The initial aim of this study was to investigate the fundus as a possible source of the inhibitor by studying the effect of proximal gastric vagotomy on the antral inhibitory mechanism initiated by distension. The results gave clear indication that the inhibitor was indeed released from the fundus; indeed, the antral inhibitory mechanism was in reality a fundic one.

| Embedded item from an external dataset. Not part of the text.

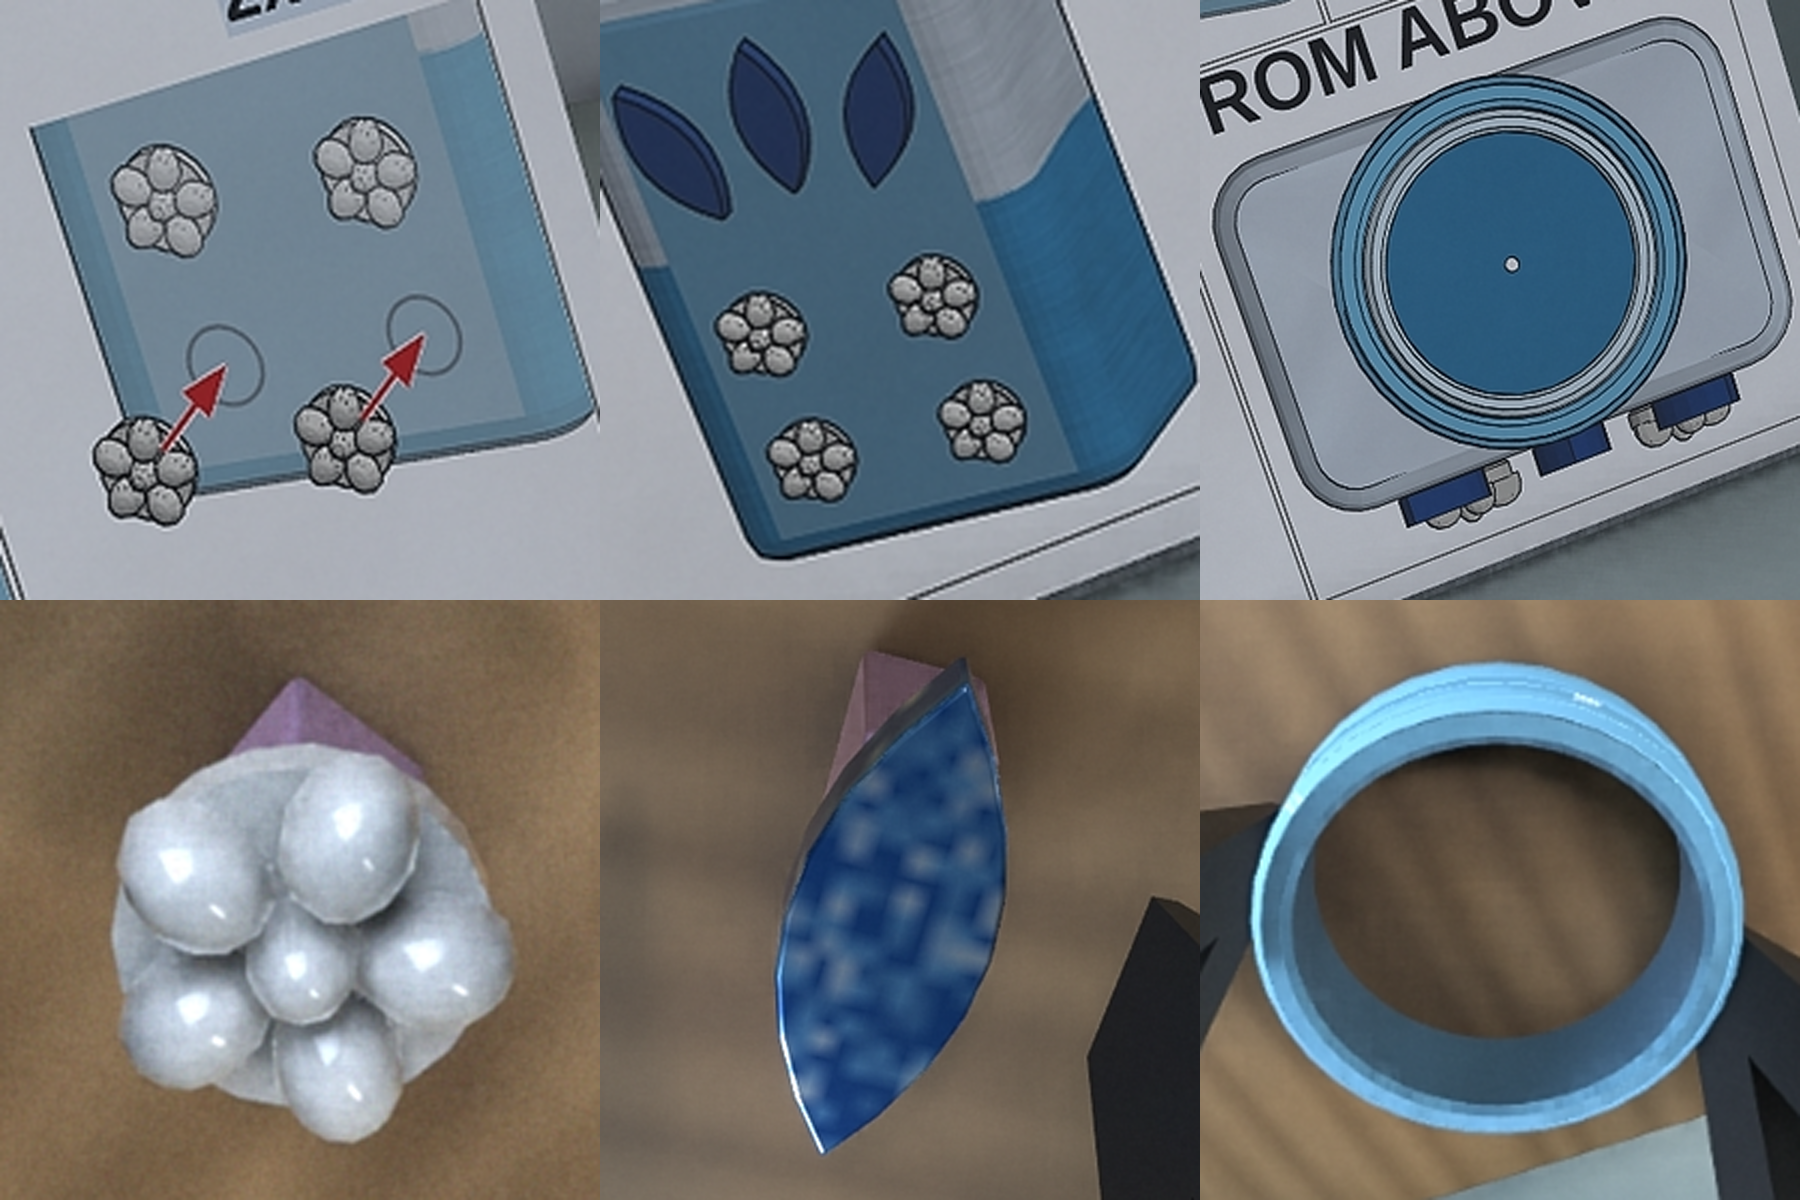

Once the fundus was shown to be the source of the inhibitor, it was necessary to establish whether this inhibitor did in fact reside in the fundic mucosa. Four dogs were prepared with a denervated fundic pouch (or Heidenhain pouch, HP), and a fistula of the main, innervated stomach (gastric fistula, GF). The acid secretory responses of both the HP and GF to graded doses of
pentagastrin and histamine was studied. In addition both the secretion of acid and the response of immunoreactive gastrin in the blood in response to a standard meal of 15% liver extract was studied. All these experiments were repeated after excision of the fundic mucosa of the main stomach. The results show that excision of the fundic mucosa reduced the GF acid secretion to the stimuli by 85-100%. By contrast, the maximal HP acid secretion increased by 247% in response to pentagastrin and 200% in response to histamine. The increase in the response to submaximal doses of these exogenous stimuli was even greater. Similarly, the peak 30 minutes HP output in response to feeding increased by 418%. Fundic mucosal excision also resulted in the increase in both basal (from 36±3 to 248±37 pg/ml) and food-stimulated response (from 168±12 preoperatively to 392±49 pg/ml postoperatively). Since the intragastric pH was held constant at 5.5 during the meal tests both before and after the operation, the augmented gastrin response could not be attributed to reduced acid secretion caused by excision of the fundic mucosa.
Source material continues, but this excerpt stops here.